By instead allowing multiple units to be built, the same parcel of land could house two or three families, increasing density and affordability and pushing back against physical segregation. Economists like Edward Glaesar argue policies like these would boost economic growth and improve environmental outcomes.

How housing politics in Berkeley changed

Efforts to build more housing can run into opposition from groups that say they don’t want to change the character of their neighborhood, and others who fear that new housing will accelerate displacement of vulnerable communities. But as rising home values continued to change the community inexorably, Owens says, residents organized and coalesced around a vision of housing affordability they could get behind.

“Tenants want more housing because more housing reduces rent. Homeowners want more housing—they want to add a subdivided addition, have their kids move back in with them. People saying, yeah, I want housing at my BART [commuter railway] station,” Owens said.
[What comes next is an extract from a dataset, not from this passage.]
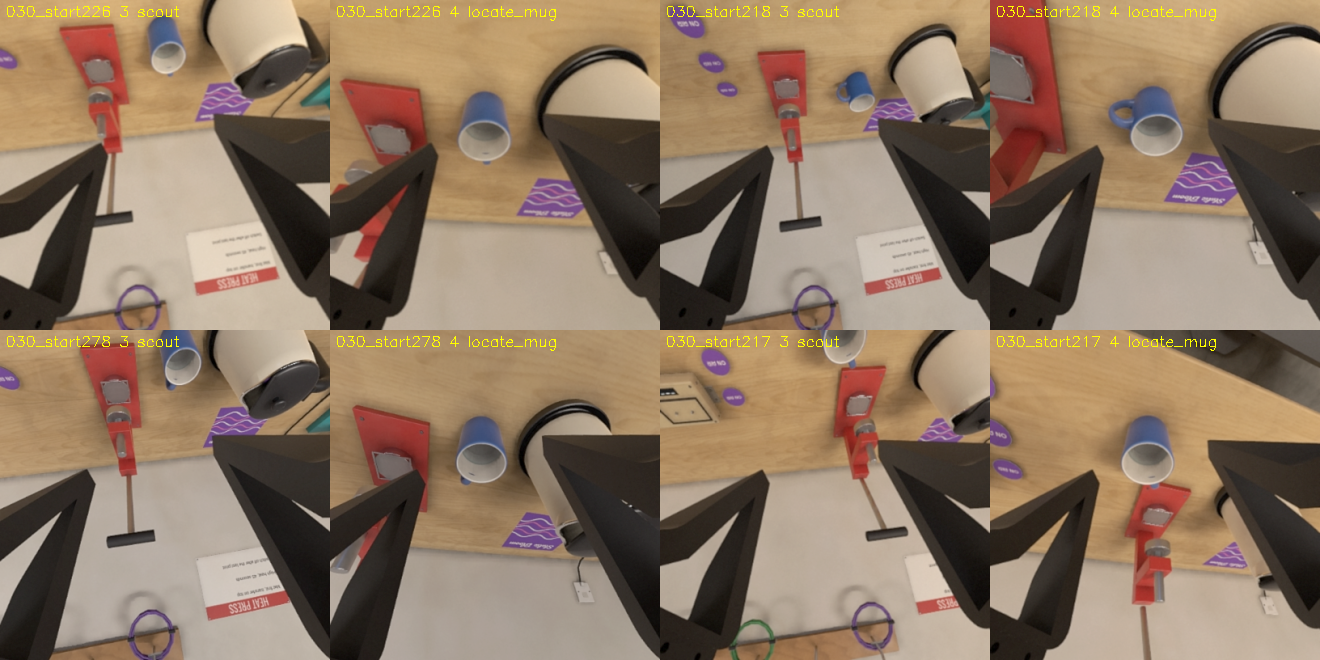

In elections since 2014, a pro-housing majority has emerged on the city council.

Building that coalition required sometimes difficult conversations about racial disparities. “No one is saying you are a racist because you live in a single family home, and no one is saying that single-family homes are racist,” Owens explains. “What we are saying is, ‘making a law that the only kind of housing you can build is the most expensive kind of housing there is doesn’t make any sense and has a very racialized and class-based impact.'”

The contradiction of lefty Berkeley maintaining such a policy was epitomized by figures like Robert Reich, an influential progressive economist who supported an effort to make an unremarkable home into a landmark in order to block the development of 10 new housing units in his neighborhood.

“People started to have a different look at what message it sends that one of the most left-wing cities in America also has a shameful stain,” Owens says. “It’s responsible for us as a city that invented such a terrible law to be the one that rebukes it.”